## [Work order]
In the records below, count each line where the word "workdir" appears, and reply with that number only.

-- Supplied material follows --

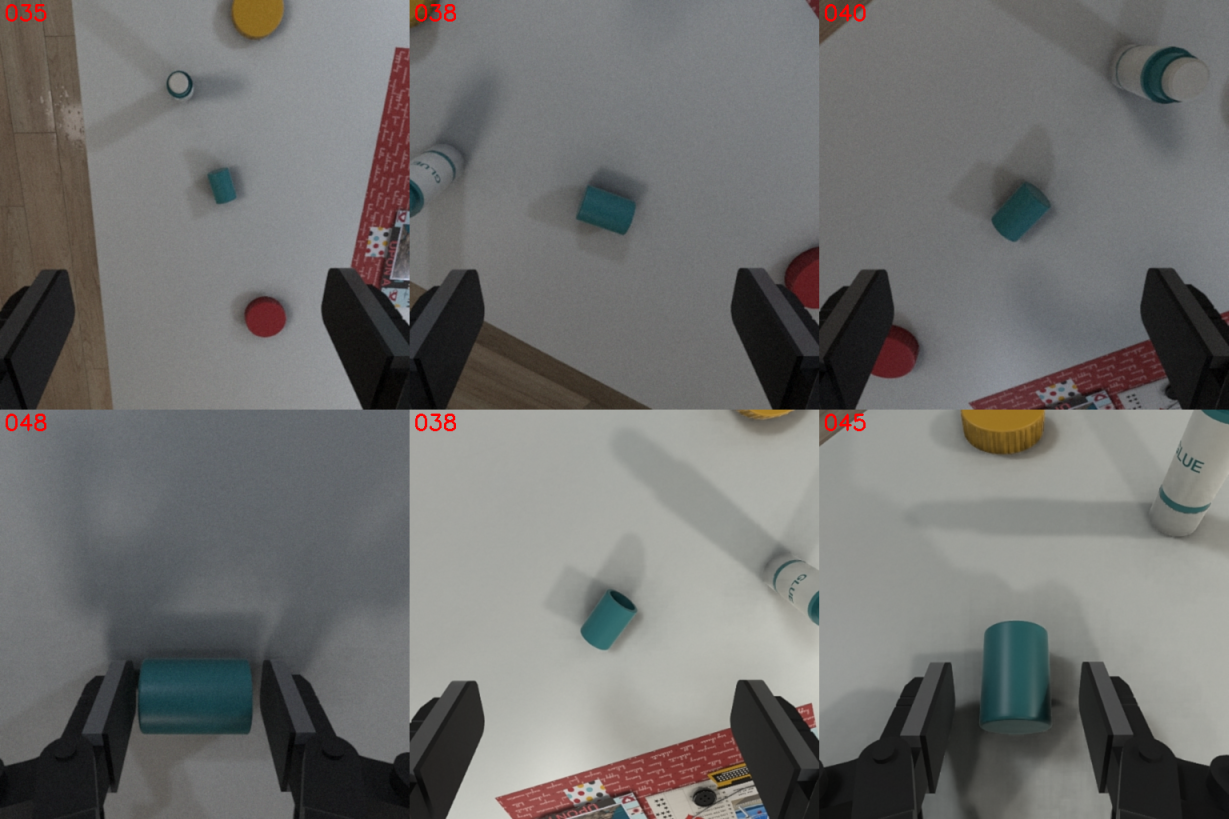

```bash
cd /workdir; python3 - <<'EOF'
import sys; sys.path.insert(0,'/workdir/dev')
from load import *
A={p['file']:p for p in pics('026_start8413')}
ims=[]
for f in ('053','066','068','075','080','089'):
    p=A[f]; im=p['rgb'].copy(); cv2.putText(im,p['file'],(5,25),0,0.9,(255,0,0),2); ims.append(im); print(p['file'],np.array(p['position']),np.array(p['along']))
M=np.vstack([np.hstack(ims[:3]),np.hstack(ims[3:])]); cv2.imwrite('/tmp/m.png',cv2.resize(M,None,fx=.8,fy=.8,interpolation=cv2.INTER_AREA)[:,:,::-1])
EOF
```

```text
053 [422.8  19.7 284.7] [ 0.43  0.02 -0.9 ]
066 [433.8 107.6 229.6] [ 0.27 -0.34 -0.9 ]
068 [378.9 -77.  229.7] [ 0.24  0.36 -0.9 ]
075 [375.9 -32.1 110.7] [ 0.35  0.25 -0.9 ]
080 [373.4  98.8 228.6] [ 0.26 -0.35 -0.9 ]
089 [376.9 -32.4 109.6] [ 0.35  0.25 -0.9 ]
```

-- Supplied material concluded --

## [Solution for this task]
2